Regardless of what any newspaper or politician will say, this will broadcast just one message to the public: that the crime figures can fundamentally not be trusted. It doesn't help when the Sun for example directly accuses politicians of lying and the police of hiding the true figures as if this was a conspiracy rather than the obvious cock-up, but it's the recounting itself that will cause the damage. It also fundamentally undermines everyone who does consider the numbers to be accurate, whether they be the police themselves, who overwhelmingly do not think that crime is rising, or the academics and policy makers that attempt to turn the evidence into something approaching a strategy.

What is not true is
that people do not believe statistics full stop. They do, but only as long as they back up what they think they already know. A fascinating survey conducted for Louise Casey's crime review found that when one group was told that crime had decreased, 21% said they didn't believe it had. When a separate group was told that crime had increased, not a single person challenged what they were told. Overwhelmingly when told that crime had increased, 42% blamed the government. When told that crime had decreased, just 15% gave the government any credit. The conclusion to be gleaned is simple: the government is on a hiding to nothing. It cannot possibly hope to get across its message that crime has fallen, either because of public cynicism and the general contempt for politicians, or because the most popular newspapers, in some cases certainly because it contradicts their narrative of just how bad things are in Broken Britain, will only highlight the rises while playing down the falls. This is exactly what happened earlier in the year. Also wrong is the Sun's claim in its leader column that people locally believe crime is going up: the last BCS yearly figures showed that two-thirds thought crime had gone up nationally, while just 39% thought it had gone up locally. Most think things aren't too bad where they live, but think they're awful elsewhere. Why this is the case is probably for the exact same reasons as why the government cannot get its message across.

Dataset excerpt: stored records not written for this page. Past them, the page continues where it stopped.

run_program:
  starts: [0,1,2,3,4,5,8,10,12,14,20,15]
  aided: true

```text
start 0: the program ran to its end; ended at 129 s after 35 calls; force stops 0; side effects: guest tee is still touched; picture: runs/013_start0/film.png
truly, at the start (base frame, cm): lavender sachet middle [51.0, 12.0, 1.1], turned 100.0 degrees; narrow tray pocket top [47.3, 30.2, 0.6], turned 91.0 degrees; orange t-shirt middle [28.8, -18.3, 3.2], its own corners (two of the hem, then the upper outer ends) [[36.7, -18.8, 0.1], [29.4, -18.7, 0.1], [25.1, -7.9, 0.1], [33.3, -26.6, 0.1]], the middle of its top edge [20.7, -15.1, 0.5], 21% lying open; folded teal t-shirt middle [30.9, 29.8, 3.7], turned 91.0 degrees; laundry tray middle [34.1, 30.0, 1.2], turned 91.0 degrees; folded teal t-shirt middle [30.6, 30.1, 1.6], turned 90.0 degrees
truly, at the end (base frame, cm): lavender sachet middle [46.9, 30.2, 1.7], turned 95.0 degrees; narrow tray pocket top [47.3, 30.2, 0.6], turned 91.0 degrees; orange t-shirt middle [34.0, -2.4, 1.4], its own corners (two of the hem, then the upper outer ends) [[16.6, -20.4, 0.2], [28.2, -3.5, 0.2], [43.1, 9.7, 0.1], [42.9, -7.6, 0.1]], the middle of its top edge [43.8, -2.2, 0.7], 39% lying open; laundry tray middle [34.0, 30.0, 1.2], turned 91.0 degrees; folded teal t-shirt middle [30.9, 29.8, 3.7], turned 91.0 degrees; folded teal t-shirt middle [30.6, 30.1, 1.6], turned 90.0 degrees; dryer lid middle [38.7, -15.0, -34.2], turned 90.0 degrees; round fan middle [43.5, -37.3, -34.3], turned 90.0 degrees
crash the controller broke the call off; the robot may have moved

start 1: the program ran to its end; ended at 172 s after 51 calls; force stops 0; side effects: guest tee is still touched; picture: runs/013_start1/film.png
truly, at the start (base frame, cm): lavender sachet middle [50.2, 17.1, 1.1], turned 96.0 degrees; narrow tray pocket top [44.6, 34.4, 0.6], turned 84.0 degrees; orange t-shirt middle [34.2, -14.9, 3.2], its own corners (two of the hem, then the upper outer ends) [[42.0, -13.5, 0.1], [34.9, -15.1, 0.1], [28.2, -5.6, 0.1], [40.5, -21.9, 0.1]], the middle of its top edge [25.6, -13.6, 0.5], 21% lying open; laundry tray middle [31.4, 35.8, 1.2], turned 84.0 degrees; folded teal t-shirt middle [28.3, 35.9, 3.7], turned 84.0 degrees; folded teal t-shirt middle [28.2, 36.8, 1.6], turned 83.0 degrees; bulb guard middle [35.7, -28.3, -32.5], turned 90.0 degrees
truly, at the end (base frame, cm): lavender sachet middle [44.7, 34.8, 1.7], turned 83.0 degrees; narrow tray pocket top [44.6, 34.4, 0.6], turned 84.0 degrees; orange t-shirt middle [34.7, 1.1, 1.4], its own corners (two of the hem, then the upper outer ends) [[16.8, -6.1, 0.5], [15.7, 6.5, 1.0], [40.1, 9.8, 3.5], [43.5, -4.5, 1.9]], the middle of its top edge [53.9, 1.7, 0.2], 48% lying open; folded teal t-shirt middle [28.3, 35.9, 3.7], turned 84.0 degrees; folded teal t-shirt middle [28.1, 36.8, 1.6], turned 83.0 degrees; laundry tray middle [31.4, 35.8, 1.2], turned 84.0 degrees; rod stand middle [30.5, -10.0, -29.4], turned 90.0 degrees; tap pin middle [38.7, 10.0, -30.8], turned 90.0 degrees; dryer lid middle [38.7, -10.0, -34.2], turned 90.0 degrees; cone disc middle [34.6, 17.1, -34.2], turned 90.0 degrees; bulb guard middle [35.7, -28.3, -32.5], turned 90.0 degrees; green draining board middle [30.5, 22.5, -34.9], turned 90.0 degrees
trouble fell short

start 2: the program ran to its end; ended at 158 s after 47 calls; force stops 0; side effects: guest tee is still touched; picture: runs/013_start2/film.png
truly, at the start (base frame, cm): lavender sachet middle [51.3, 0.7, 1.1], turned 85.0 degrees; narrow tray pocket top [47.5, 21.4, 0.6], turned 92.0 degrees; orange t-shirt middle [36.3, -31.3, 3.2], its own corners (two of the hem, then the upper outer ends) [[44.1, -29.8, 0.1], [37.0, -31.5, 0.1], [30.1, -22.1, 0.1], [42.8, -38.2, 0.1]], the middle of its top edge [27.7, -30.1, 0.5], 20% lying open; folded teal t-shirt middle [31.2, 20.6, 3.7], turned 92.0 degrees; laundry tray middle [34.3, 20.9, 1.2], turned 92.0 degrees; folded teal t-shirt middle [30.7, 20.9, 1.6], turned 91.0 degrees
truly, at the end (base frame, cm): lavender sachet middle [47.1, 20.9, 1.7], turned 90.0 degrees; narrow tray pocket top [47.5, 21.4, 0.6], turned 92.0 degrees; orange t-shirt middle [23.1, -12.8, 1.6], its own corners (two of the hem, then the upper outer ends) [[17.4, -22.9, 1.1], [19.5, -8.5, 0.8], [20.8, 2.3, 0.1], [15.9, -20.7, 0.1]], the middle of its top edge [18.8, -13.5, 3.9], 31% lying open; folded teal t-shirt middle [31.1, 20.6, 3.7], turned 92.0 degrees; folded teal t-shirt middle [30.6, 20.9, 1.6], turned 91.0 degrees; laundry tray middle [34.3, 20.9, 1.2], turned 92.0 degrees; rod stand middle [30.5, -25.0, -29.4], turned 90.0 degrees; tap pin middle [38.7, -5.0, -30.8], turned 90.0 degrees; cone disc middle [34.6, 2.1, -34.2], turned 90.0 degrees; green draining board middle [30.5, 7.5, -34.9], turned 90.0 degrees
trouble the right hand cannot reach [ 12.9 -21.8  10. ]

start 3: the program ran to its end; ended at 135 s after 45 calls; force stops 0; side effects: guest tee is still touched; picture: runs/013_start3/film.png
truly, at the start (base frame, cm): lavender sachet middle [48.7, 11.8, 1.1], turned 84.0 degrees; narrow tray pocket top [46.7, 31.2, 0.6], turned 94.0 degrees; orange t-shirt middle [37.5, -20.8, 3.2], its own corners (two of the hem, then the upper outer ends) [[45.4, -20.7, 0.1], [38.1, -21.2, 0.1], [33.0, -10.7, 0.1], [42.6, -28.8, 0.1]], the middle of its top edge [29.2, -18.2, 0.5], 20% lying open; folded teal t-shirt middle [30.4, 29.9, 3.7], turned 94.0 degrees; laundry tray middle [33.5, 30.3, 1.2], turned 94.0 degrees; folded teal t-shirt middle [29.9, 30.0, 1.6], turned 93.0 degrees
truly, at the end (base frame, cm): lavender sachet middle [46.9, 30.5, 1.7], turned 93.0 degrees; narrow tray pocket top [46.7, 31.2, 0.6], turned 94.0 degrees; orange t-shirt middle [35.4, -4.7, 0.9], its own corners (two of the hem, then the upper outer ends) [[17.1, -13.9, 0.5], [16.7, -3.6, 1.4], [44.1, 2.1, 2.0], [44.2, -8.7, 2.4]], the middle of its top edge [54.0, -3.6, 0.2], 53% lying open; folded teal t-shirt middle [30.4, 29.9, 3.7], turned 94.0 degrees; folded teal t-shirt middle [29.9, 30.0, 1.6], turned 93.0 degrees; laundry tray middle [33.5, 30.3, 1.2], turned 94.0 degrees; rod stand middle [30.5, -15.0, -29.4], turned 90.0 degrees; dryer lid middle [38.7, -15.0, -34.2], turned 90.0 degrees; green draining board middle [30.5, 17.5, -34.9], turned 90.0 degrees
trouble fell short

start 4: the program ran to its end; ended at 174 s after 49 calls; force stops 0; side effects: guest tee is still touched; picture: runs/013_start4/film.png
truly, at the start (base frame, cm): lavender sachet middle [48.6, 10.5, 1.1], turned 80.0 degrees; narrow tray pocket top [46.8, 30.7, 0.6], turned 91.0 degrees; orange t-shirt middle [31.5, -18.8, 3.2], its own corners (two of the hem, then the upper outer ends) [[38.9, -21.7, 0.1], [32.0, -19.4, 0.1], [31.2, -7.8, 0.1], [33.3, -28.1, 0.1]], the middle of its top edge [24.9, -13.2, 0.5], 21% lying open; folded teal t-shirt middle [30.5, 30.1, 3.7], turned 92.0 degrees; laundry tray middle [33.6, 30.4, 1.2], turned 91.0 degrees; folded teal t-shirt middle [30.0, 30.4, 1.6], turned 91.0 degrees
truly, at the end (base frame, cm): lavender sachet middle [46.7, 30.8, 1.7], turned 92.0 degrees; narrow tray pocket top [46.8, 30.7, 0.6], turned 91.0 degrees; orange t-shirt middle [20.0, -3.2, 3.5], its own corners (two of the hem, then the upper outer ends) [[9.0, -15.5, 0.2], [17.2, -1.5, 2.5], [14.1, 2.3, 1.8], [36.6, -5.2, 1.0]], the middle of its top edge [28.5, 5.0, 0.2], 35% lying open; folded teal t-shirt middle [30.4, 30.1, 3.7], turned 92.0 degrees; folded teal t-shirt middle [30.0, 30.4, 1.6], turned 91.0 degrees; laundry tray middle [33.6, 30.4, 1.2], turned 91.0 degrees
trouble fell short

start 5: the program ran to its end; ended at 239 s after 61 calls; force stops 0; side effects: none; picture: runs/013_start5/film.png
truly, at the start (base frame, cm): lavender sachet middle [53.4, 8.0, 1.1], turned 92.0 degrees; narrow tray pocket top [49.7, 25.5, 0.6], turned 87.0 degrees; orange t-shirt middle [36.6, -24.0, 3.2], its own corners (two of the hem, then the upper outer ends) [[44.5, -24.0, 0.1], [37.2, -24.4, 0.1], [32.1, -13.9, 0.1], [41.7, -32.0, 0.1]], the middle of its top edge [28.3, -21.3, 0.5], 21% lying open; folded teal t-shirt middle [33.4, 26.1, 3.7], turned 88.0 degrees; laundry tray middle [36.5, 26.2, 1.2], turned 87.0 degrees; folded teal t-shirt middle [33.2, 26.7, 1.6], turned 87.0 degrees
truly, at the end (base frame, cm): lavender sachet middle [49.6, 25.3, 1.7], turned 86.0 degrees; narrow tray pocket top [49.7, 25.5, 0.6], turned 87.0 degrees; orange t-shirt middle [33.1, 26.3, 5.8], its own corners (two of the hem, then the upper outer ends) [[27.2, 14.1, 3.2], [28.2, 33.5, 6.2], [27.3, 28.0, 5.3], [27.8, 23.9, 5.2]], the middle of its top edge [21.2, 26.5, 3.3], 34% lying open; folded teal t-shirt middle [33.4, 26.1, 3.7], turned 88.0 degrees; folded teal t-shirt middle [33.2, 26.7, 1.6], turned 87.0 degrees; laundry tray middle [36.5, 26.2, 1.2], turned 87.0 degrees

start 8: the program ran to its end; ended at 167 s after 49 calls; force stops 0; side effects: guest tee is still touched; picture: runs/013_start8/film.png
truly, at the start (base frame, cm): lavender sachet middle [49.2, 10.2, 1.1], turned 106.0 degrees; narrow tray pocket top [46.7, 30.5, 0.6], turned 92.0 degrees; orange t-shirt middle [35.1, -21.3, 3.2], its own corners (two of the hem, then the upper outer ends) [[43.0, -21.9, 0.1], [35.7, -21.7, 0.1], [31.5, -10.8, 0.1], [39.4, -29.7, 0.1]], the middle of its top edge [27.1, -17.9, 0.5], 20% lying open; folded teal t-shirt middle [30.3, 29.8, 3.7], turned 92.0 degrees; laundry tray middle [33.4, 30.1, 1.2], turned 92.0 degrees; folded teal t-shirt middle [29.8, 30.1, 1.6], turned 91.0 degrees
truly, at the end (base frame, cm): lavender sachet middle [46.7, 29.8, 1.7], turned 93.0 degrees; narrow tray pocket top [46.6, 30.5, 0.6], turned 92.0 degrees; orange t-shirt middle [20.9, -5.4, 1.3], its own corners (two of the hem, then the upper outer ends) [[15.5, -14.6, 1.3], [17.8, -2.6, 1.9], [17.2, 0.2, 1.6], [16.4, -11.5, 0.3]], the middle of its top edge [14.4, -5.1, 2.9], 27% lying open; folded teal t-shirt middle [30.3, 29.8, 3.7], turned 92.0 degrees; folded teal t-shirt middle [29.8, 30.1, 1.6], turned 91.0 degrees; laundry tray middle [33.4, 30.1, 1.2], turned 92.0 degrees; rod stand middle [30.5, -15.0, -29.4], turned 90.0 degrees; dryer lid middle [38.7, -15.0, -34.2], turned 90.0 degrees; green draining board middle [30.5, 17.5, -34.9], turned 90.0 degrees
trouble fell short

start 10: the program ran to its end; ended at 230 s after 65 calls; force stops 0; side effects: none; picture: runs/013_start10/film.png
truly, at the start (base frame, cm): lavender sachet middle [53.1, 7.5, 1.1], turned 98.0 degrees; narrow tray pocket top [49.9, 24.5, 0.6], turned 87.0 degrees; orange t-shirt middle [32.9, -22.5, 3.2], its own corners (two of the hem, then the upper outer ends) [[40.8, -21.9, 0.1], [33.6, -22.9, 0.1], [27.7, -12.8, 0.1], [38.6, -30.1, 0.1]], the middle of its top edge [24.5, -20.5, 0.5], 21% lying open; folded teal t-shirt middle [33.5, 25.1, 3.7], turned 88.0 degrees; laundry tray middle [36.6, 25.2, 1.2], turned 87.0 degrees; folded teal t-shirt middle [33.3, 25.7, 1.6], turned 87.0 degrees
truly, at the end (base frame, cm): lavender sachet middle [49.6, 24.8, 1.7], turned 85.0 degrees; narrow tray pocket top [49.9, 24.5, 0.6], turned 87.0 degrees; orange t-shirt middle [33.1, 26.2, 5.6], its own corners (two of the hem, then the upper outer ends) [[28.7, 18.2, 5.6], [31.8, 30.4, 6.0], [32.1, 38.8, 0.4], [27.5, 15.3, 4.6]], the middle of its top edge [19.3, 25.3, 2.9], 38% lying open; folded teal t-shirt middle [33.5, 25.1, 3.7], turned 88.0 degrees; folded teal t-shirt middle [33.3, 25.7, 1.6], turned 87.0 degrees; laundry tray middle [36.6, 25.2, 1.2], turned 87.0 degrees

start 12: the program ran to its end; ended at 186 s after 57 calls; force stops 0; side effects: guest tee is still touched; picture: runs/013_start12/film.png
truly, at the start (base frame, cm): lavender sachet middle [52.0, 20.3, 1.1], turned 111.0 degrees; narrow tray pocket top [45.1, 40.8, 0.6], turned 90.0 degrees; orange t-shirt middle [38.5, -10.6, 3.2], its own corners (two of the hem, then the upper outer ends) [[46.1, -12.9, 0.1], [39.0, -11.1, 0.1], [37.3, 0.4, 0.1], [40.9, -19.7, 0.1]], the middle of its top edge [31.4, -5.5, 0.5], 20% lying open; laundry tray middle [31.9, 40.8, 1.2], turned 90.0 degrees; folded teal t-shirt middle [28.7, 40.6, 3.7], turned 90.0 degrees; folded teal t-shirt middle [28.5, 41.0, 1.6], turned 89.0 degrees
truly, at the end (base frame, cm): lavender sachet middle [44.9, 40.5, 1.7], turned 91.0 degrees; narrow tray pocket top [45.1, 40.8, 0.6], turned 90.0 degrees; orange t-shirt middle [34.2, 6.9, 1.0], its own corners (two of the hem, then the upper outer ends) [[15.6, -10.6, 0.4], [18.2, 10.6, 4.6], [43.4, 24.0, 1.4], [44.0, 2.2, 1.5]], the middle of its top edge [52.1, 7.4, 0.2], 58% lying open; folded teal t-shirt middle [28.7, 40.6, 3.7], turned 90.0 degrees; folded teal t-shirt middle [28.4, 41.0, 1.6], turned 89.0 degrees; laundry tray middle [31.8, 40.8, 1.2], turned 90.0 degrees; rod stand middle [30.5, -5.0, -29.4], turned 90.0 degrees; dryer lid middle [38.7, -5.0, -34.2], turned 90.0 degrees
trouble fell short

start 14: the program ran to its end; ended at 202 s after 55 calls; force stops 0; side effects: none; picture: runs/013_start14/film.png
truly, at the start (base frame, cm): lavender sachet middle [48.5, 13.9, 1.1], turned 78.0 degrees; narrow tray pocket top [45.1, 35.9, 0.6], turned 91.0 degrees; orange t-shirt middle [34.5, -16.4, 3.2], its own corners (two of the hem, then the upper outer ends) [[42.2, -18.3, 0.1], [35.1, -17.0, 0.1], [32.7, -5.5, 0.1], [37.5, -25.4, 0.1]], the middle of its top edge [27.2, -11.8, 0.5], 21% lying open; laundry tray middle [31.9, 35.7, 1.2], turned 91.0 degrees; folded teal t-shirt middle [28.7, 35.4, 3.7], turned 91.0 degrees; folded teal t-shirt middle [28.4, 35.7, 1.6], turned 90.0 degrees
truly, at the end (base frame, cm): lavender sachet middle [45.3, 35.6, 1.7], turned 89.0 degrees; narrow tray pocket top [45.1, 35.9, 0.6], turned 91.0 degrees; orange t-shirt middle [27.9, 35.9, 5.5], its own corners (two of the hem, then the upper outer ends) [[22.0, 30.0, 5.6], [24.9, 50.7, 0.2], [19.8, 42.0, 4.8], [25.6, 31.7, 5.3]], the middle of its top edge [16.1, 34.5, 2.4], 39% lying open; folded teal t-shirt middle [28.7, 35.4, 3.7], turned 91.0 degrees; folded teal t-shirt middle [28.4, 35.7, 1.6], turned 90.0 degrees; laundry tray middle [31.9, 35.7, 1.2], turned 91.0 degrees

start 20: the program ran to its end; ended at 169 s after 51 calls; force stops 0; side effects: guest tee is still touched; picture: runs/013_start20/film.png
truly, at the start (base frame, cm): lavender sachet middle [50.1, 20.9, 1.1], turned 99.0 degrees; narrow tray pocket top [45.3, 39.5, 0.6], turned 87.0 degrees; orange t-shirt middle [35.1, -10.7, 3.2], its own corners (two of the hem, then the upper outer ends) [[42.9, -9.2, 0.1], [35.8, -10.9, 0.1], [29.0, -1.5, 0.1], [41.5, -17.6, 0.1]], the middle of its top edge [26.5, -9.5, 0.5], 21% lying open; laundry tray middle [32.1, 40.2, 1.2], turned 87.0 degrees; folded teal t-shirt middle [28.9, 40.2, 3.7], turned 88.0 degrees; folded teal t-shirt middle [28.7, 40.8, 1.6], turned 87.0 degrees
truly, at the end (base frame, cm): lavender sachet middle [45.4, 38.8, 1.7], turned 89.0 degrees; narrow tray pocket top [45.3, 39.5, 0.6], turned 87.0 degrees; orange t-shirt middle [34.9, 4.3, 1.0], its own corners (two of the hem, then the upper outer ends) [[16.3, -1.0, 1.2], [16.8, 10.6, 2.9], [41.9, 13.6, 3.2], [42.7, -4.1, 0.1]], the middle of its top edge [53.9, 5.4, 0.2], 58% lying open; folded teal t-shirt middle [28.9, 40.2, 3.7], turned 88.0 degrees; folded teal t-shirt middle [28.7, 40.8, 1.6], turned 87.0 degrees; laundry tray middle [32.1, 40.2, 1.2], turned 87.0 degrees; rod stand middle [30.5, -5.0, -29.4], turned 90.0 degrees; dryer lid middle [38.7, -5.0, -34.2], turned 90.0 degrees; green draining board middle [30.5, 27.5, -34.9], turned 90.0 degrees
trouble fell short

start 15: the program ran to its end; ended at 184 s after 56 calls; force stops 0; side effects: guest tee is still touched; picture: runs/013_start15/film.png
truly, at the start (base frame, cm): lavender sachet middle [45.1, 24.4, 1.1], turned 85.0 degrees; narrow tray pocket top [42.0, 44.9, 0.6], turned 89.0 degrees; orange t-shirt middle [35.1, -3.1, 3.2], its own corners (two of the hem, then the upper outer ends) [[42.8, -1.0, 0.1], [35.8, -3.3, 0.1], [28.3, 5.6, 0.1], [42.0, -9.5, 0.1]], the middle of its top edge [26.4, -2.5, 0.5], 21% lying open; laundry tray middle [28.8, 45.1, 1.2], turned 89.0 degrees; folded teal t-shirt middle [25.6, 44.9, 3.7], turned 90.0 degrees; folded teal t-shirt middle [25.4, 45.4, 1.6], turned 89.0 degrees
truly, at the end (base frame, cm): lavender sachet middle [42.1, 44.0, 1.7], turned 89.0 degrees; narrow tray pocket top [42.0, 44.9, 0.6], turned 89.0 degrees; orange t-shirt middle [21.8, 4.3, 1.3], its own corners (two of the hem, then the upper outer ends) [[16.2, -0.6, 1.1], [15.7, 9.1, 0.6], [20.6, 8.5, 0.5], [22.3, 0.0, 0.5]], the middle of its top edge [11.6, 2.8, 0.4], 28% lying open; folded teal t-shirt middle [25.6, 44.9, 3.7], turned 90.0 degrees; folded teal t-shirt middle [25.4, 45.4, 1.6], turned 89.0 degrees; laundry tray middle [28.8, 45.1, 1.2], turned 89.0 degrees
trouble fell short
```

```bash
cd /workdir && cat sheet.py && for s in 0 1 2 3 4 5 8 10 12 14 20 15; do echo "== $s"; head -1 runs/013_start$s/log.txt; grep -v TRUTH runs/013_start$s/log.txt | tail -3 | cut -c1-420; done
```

Something of an answer to this would be to make the gathering and presenting of the statistics on crime completely independent and also transparent. The government and the statisticians need to stop fiddling around and changing the way the figures are counted so that they're not comparable over the long term, something they seem obsessed with doing, even if it is generally for good reasons. This won't stop the tabloids from screaming blue murder every time the figures go the wrong way, and it won't stop them resorting to the tawdry tactics
of reaching for comment from the highly unrepresentative victims of crime which they always do, but they quite clearly need to be depoliticised. With a government however that is committed to politicising security policy, something on which bipartisanship is vital, and when control from the centre is ever more formalised, this seems ever further away than ever.